The Oregon Supreme Court has made abundantly clear that pension benefits earned to date are off limits. Attempting to recoup outsized payments–however unfair or egregious—won’t be allowed. But, the Court has been equally clear that lawmakers have the right to alter benefits going forward.

Here’s some bad news. No combination of reform options available to lawmakers would come close to solving the problem. It’s just too big. But constitutionally-viable benefit reforms could be a critical component to a larger liability-reducing package .

The best place to look for reform proposals is in six-year-old report by the City Club of Portland.

A group of citizen volunteers devoted hundreds of hours to study the system and develop recommendations that are actionable today and meet standards of adequacy and fairness.
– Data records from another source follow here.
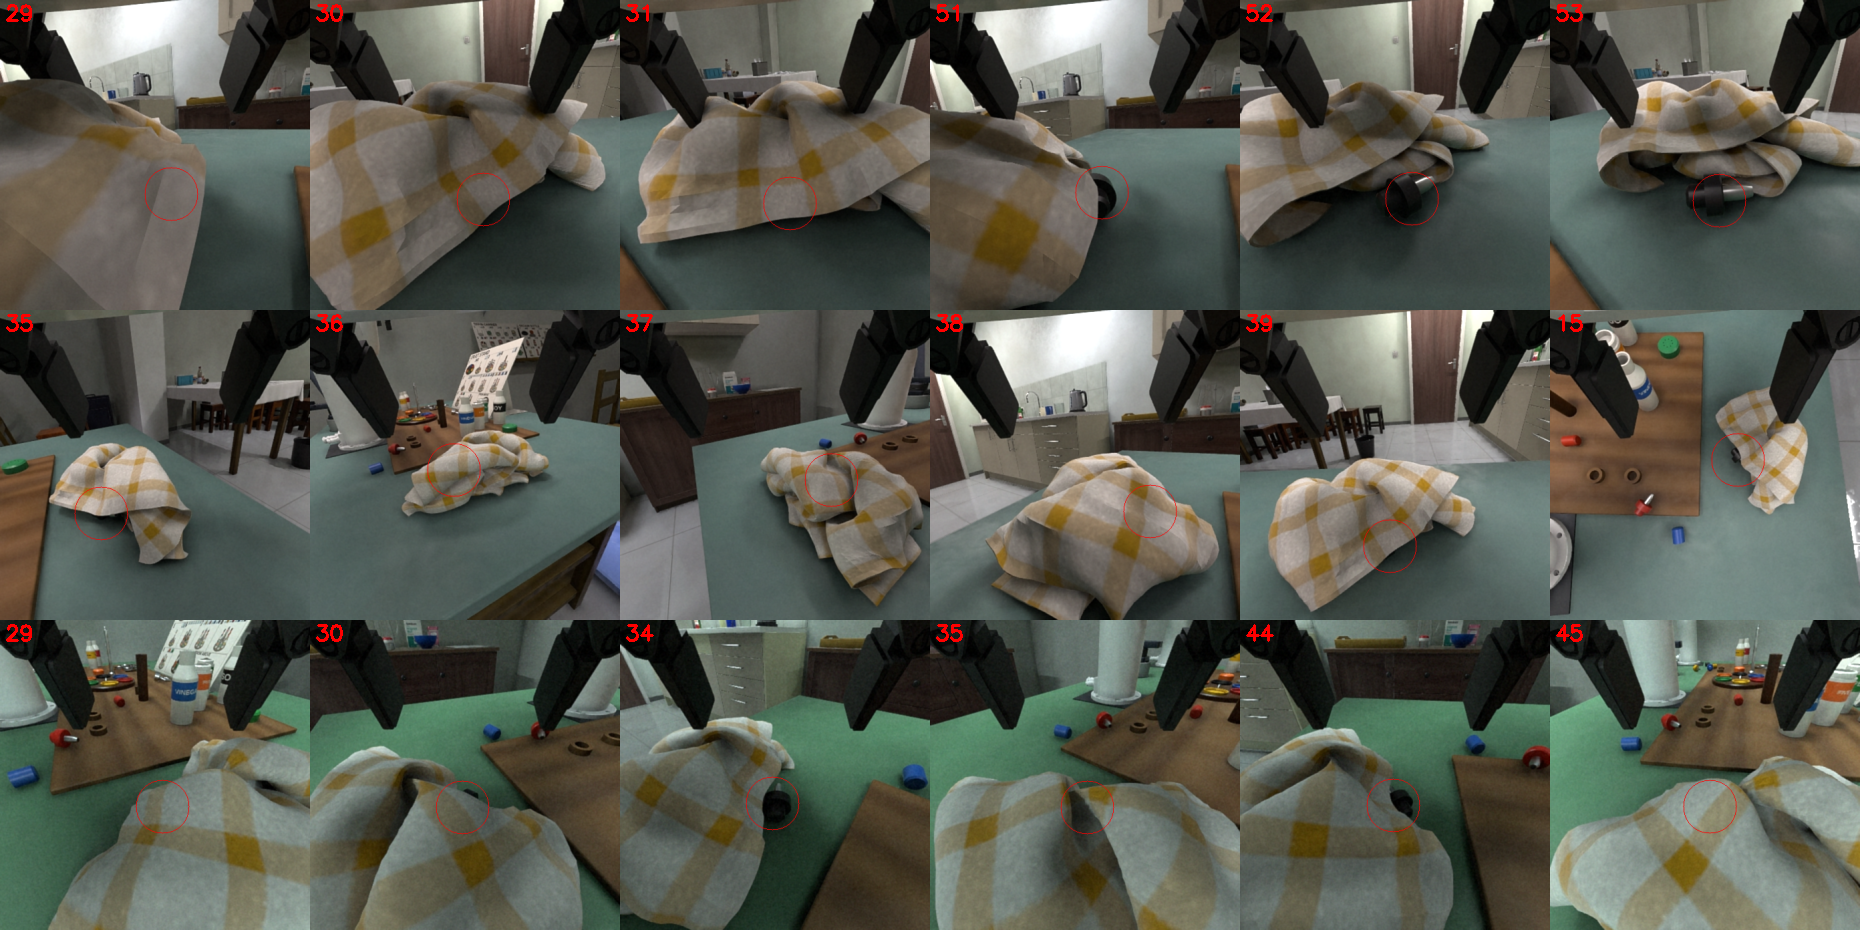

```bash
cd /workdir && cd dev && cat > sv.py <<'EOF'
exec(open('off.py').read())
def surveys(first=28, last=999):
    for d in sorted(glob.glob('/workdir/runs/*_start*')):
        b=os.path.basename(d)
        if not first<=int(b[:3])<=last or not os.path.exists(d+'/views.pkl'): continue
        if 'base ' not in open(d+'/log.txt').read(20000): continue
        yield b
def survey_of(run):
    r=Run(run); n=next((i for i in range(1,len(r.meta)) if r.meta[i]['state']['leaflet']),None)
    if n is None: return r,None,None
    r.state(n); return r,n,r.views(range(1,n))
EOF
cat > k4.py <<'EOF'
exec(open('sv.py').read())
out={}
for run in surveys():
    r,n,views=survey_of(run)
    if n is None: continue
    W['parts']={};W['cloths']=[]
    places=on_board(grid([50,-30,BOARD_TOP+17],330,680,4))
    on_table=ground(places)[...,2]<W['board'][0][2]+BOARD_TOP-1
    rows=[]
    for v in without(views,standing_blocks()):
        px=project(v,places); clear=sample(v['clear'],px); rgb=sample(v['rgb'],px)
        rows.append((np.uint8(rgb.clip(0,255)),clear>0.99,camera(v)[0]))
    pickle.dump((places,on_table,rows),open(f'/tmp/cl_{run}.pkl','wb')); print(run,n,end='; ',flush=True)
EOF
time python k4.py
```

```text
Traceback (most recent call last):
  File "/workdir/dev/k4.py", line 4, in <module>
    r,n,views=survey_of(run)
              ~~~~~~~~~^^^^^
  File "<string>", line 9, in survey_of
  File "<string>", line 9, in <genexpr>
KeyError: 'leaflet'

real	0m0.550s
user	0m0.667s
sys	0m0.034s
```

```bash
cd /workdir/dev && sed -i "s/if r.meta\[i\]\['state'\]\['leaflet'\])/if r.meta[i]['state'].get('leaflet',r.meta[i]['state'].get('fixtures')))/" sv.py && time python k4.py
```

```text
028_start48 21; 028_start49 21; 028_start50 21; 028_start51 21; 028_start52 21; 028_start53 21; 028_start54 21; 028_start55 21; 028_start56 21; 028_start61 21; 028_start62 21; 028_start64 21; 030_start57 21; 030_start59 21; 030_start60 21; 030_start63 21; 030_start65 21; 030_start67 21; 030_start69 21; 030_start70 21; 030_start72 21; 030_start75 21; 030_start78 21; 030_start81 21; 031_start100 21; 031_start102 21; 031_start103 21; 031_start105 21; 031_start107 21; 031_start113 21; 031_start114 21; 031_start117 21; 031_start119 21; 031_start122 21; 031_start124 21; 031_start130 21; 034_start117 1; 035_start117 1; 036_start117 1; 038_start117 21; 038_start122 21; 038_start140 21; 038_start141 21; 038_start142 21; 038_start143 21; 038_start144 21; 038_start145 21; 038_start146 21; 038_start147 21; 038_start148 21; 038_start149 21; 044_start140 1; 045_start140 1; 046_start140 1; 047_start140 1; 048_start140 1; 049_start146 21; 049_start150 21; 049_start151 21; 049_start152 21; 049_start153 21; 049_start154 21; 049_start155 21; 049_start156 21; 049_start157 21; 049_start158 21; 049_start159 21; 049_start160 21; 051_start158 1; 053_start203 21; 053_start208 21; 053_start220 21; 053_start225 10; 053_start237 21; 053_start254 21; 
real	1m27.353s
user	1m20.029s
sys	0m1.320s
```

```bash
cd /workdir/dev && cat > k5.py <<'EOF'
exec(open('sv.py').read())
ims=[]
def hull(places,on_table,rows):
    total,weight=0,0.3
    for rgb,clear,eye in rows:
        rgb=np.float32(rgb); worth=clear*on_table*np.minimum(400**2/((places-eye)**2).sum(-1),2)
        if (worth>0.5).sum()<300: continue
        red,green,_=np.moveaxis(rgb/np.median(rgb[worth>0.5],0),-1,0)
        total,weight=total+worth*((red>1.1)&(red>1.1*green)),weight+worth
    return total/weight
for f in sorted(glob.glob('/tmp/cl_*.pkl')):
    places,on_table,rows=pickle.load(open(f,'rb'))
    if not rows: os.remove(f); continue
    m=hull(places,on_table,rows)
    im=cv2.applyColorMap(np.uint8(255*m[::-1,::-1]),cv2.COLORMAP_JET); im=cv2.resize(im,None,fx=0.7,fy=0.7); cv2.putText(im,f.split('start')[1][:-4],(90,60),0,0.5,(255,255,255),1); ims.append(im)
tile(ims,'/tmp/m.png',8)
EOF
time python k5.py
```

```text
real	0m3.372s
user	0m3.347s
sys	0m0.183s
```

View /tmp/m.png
City Club recommended the PERS benefits should replace 50% of a career employee’s final salary. Then, Social Security payments, which add to the state pension, would bring the typical career retiree to 80% salary replacement. That’s a level that financial advisors consider adequate.

Existing PERS plans deliver replacement rates of up to 15 percentage points in excess of City Club’s 50% recommendation.  
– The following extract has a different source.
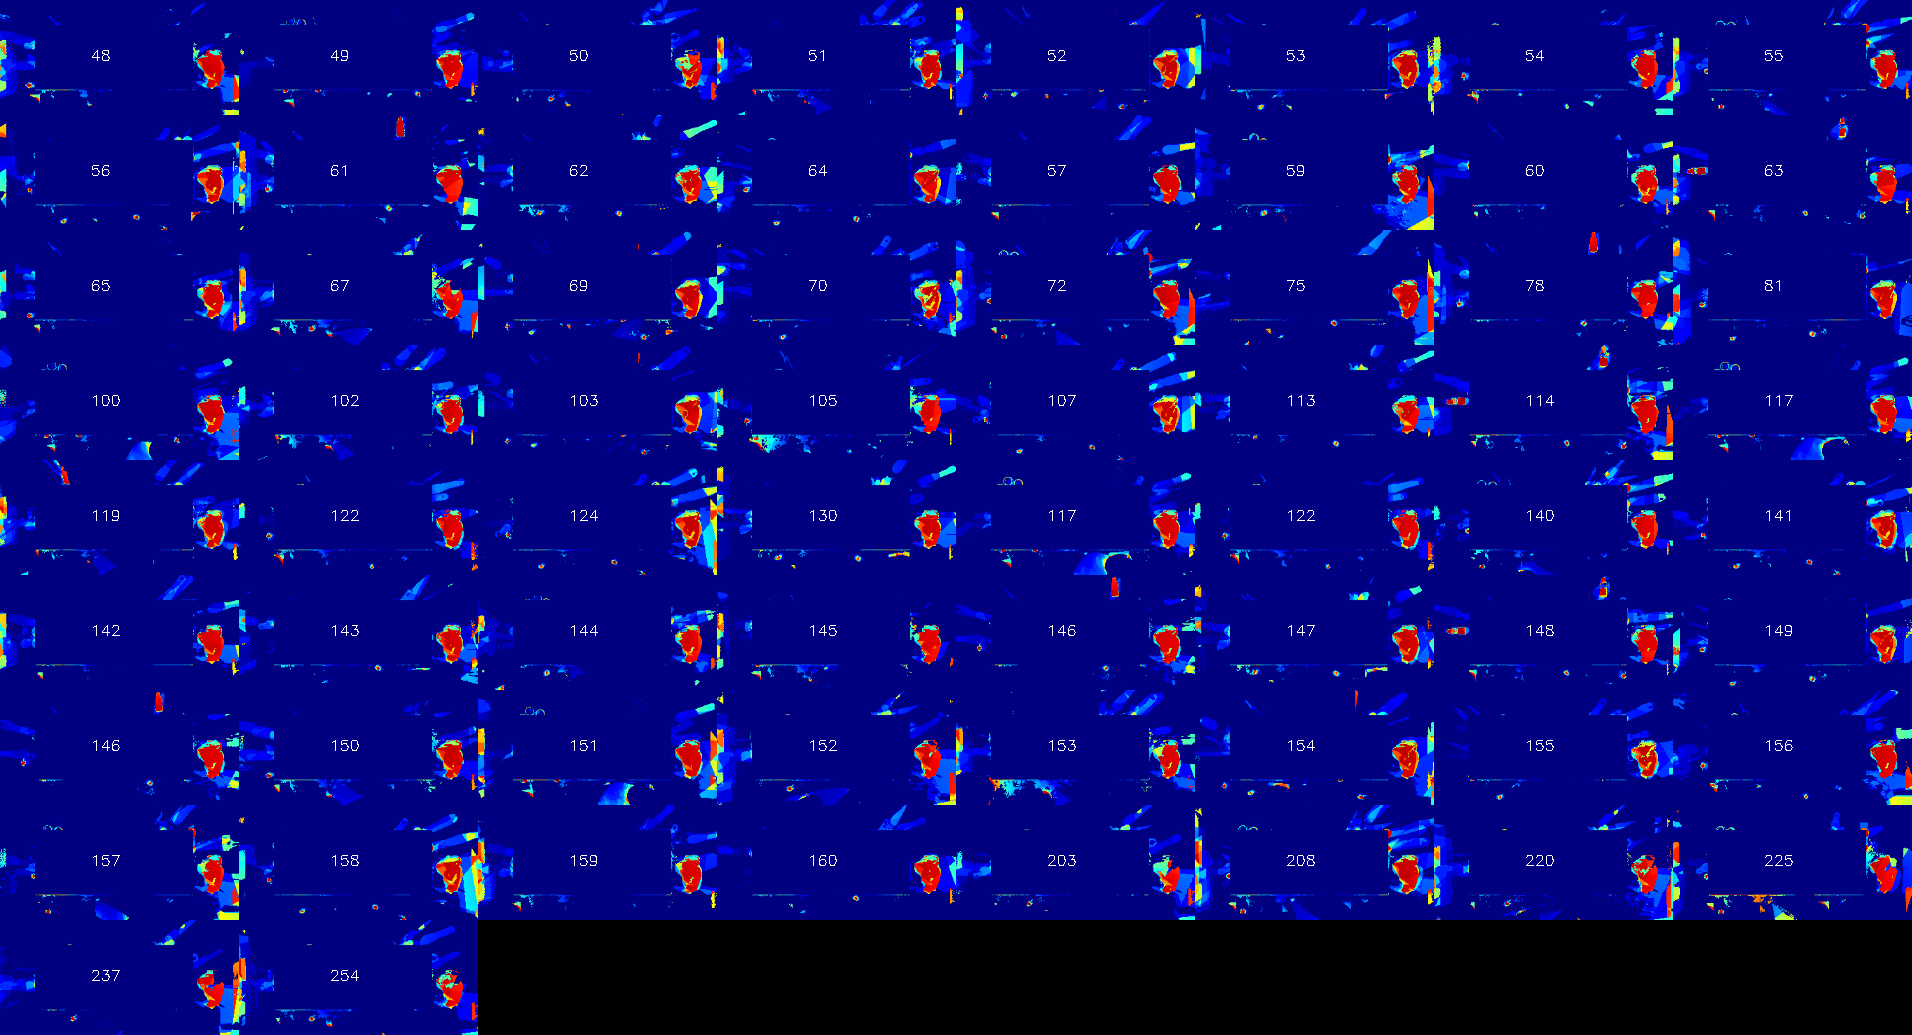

Older employees operate under more generous rules than newer ones, so City Club advanced different proposals for employees hired before and after the 2003 reforms. Enacting the package would require a major bipartisan lift and would address about one-quarter of the PERS unfunded liability. Far from a fix, but an essential piece of the solution.

Beyond benefit redesign, Governor Kate Brown has appointed a taskforce to study whether state assets (e.g., the Portland State Office Building or the State Data Center) could be sold or bonded against to buy down the liability.

The approach is worthy of investigation. The taskforce’s recommendations, for up to $5 billion in payments toward the liability, are due next month.

And, then there’s raising taxes. Oregon is an average tax effort state.

We spend a U.S. average share of our total personal income on state and local taxes, and business taxes are low. So, there’s some room to raise taxes without becoming an uncompetitive outlier. Politically, movement on taxes is required to get votes for PERS reform.

We know this much for sure.

Over the next 20 years, the $24.5 billion bill will be paid. And, it will be paid through some combination of benefit changes, asset sales, new taxes, and scaled-back public services.

For now, we’re going exclusively with the latter.

John Tapogna is president of ECONorthwest, an economic consulting firm. The views expressed here are his own.